MAMADOU LAMINE DIANTE, SECRETAIRE GENERAL DU SAEMS
«Il doit parler de la réforme de la fonction publique, car toutes nos revendications butent sur le statut de l’enseignant»
«Nous pensons que pour un gouvernement qui ambitionne le développement du Sénégal, il doit savoir miser sur les ressources humaines. Et pour la création des ressources humaines de qualité, il faut par conséquent porter l’école au coeur des préoccupations du gouvernement. Abdoul Mbaye doit prendre des mesures idoines allant dans le sens de résoudre la crise scolaire pour l’atteinte des objectifs auxquels le Sénégal a souscrit. Il y a des problèmes conjoncturels que le gouvernement se doit de régler, donc le Premier ministre doit faire état de
la formation des enseignants. Aussi, assurer aux enseignants un plan de carrière qui les motive pour s’acquitter correctement de leur travail. Nous lui suggérons également de parler de la réforme de la fonction publique, car toutes nos revendications butent sur le statut de l’enseignant».
ABABACAR SADIKH NDIAYE, SECRETAIRE GENERAL DU SAES
«Je lui suggère de nous dire comment il va résoudre le problème de l’enseignement supérieur»

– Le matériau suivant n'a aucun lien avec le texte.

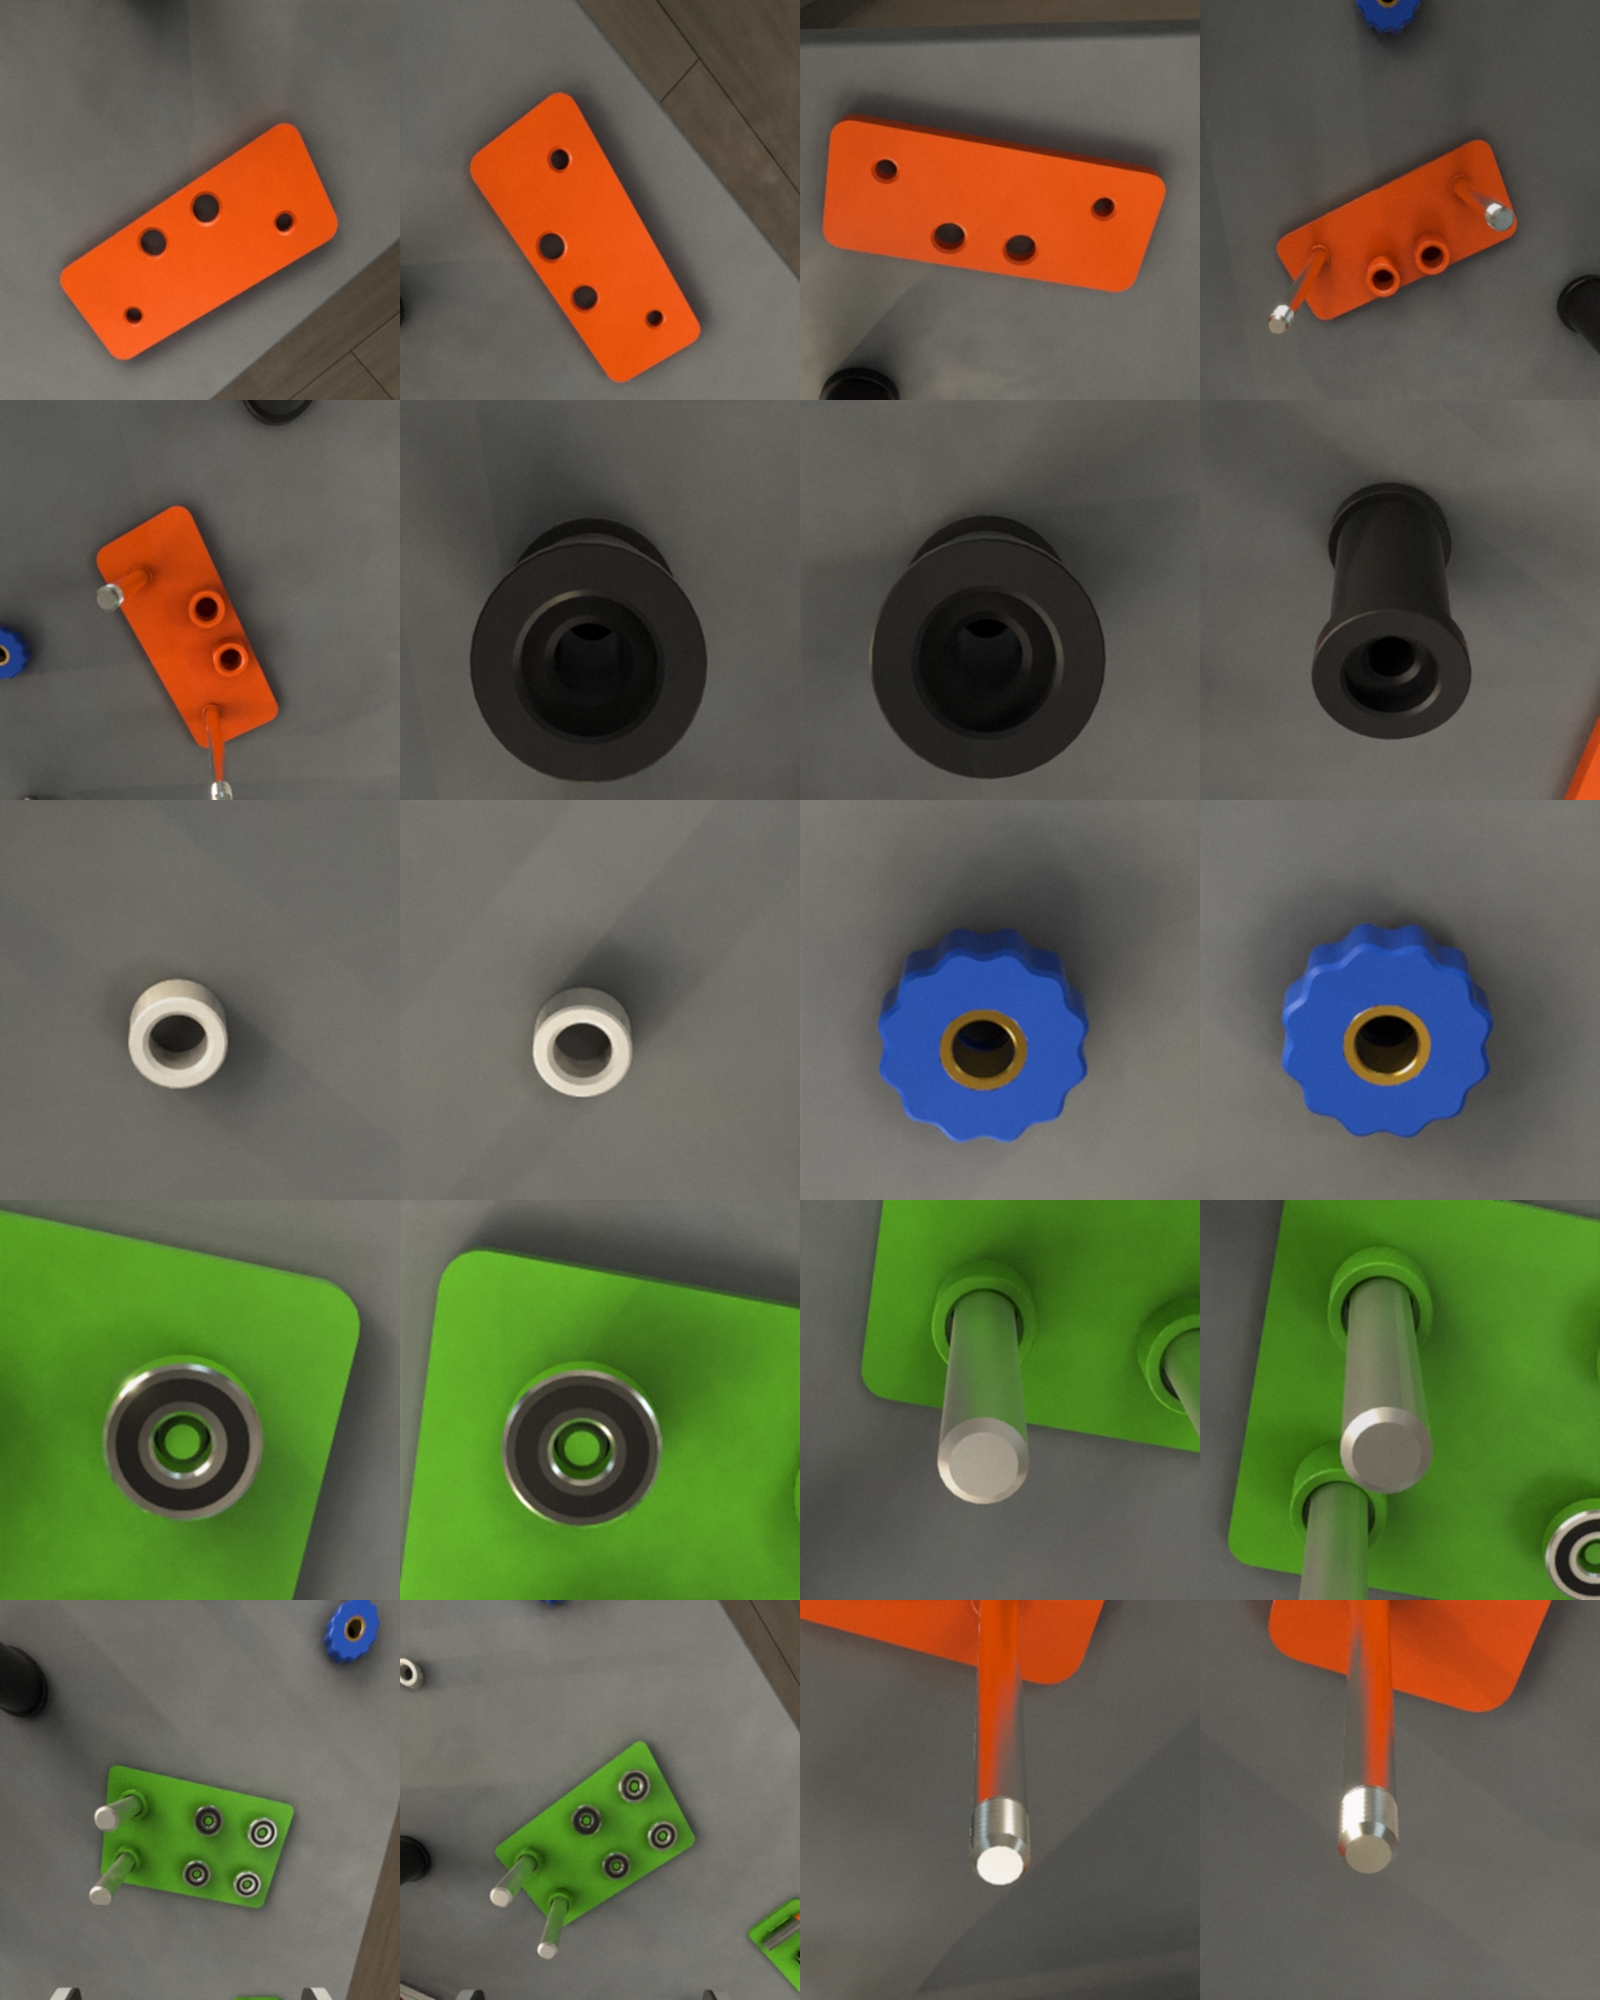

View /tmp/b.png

«Je suggère au Premier ministre de nous dire comment il va résoudre le problème de l’enseignement supérieur. Aussi, dire quelles sont les perspectives du gouvernement dans les 5 ans à venir, vu la gravité de la situation. Et surtout si le gouvernement sera en mesure de prendre en charge les conclusions de nos assises qu’on a tenues de septembre 2010 à décembre 2010. Je suggère à Abdoul Mbaye de nous dire si nous allons rester dans ce modèle de reproduction de notre système éducatif hérité des Français qui l’ont hérité des Anglo-saxons, c'est-à-dire le système Lmd».
ME AMADOU SALL DU PARTI DEMOCRATIQUE SENEGALAIS (PDS)
«Qu’il ne fasse pas du copier-coller»
«S’il recopie ce qu’on a dit et fait, c’est continuer ce que le Pds a fait. S’il fait du nouveau, que ça soit quelque chose qui répond aux préoccupations des populations. Ils ont promis de diminuer le prix du riz, qu’ils le diminuent, qu’ils baissent le prix des denrées de première nécessité, qu’ils créent des emplois, comme ils l’ont promis, mais qu’ils ne fassent pas des copiers-collers. Nous l’attendons. Qu’ils ne prennent pas nos projets, nos programmes, nos perspectives, toutes les politiques que nous avions mises en place avec nos chiffres, pour
dire que : 'c’est ce que nous allons faire'. Mais, si c’est le cas, qu’ils disent que :'nous continuons le programme que le Parti démocratique sénégalais a commencé'. Nous avons notre déclaration et nos documents. Nous l’attendons autrement».
MANSOUR KAMA, PRESIDENT DE LA CNES
«Nous ne suggérons rien au Premier ministre, notre position, c’est d’écouter et ensuite de répondre»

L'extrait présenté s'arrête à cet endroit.